LinkedIn’s questionable future?

While there’s plenty of upside for Microsoft, there’s skepticism about LinkedIn’s future, largely based on people’s perspective of what happens after becoming a Microsoft-owned company. Some point to its track record especially at Nokia, Yammer, Skype, and others. This happened to be the largest acquisition under the Nadella era and as such, it’s likely shareholders are paying attention to this new phase of Microsoft’s future.

Others have quipped about why LinkedIn sold in the first place. Was it because of the company’s struggling stock? Its growth? Some might argue about why the professional social network is even worthwhile anymore — when was the last time you updated your LinkedIn profile?

But time has shown after more than a year, Microsoft has kept its word, at least for now.
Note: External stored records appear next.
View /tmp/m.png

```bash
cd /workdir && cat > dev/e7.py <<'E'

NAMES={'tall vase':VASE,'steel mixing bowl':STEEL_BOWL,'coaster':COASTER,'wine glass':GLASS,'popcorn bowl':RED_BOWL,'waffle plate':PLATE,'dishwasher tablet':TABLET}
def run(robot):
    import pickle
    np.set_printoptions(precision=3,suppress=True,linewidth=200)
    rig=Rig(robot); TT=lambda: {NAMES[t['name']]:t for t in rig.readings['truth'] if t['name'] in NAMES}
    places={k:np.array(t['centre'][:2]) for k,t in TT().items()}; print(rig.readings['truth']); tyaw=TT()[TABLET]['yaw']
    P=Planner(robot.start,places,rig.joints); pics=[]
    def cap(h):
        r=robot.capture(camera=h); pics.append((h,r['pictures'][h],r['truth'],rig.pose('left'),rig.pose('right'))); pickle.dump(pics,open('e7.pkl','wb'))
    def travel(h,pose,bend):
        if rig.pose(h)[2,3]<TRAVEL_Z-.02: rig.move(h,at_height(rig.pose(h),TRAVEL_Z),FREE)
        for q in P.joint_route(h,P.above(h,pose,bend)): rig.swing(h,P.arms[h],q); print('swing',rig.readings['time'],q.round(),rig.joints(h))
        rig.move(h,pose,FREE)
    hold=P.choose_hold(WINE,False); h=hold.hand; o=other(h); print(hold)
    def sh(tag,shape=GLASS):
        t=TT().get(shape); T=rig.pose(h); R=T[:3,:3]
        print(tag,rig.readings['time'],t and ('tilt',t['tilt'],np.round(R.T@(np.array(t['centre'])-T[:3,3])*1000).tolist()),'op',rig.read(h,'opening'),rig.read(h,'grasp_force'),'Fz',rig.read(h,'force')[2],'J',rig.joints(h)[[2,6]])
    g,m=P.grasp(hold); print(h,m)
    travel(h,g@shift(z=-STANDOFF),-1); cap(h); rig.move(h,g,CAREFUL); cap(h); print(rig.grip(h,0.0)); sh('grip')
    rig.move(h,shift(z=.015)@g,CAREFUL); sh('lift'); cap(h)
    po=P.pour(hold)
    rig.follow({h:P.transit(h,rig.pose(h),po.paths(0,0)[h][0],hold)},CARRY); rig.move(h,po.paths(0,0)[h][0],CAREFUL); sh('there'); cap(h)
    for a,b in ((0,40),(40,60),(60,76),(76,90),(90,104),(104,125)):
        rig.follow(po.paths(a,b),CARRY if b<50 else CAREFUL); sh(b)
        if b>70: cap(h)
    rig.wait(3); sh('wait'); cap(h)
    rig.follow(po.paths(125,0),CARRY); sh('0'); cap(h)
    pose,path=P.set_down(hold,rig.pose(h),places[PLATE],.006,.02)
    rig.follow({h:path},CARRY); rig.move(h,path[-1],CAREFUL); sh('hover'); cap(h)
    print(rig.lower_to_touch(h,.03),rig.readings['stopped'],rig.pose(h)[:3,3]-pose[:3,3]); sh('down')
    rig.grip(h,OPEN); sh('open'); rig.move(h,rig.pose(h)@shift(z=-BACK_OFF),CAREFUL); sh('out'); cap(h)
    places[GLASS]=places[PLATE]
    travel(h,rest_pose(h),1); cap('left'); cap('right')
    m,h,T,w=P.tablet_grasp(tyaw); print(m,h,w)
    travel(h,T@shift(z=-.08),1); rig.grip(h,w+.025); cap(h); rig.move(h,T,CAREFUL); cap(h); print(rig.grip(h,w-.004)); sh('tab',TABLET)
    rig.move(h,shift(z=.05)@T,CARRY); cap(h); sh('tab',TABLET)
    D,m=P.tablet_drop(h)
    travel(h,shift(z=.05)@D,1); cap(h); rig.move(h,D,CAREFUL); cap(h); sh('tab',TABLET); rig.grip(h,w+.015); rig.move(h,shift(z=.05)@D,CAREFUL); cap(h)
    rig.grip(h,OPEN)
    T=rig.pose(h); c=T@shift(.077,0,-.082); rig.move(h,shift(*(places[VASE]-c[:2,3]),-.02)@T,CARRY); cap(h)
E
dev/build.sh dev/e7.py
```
LinkedIn has grown to more than 500 million members, although it declined to state how many are active — previously a bit more than 25 percent were regular users. It also contributes a small portion to the bottom line of its parent company since last quarter it made up 4.4 percent of total non-GAAP revenue, or $1.1 billion

The future professional dynamic

Tech companies are often starting or changing their products to adapt to the evolving behaviors of customers. Just like how telecommunication providers and retailers have moved towards mobile apps, bots, and messaging services, so too must Microsoft as the future of work happens.

We’re seeing an abundance of solutions for workers, such as Slack, Google’s G Suite, Atlassian’s Trello and Hipchat, and others. To its credit, Microsoft does have Office 365 and Skype, but it needs more to regain the mantle it once had when practically every business used it.

What LinkedIn gives Microsoft is an additional mindshare, not only as its parent but also as a first-tier partner where perhaps everything on the site and its services will be powered by its tech in ways I previously shared.

In a time filled with companies flaunting artificial intelligence, bots, and other new-age technologies, one area that will be interesting to see if Microsoft does anything is Cortana and your professional network. LinkedIn has slowly touted the importance of messaging and bots on its social network and services. “People are using [LinkedIn Messaging] to have great conversations with recruiters and their connections. They’re doing it faster than before, and it’s giving people a great reason to connect with their networks,” LinkedIn’s then-senior director of product management Mark Hull once told me. There’s no rush to implement bots or open it up to developers any time soon, but the potential here is that Microsoft could leverage Cortana’s tech to power LinkedIn’s recommendation and be the personal secretary we all need to manage our professional relationships. Sure, that may be far-fetched, but it’s possible these things could happen through this marriage.

Much of my examples are pure speculation, I’ll admit, and I have no idea about what Microsoft’s grand vision for LinkedIn or the professional space is. But what appears clear is that Microsoft wants to further tap into the professional space, specifically as it pertains to socialization and the changing way we work and interact as part of the working class. To achieve its objective, LinkedIn’s Economic Graph could prove invaluable.

2 responses to “Microsoft’s Push To Capitalize On LinkedIn’s Economic Graph”

  1. Daniel Allen Avatar
    Daniel Allen

    Ken thanks for this analysis. I think one thing you didn’t mention is LinkedIn’s more recent moves into the content game. I’ve been experimenting a lot with new functionality over this summer and I believe that if they can get things right we could be talking a huge disruption of literally every segment of B2B marketing.

    1. Ken Yeung Avatar
      Ken Yeung

      Thanks for the comment, Daniel! You’re right, LinkedIn’s content game is growing stronger and there’s a good opportunity to play in the B2B space, especially around being the professional “magazine” for workers, etc.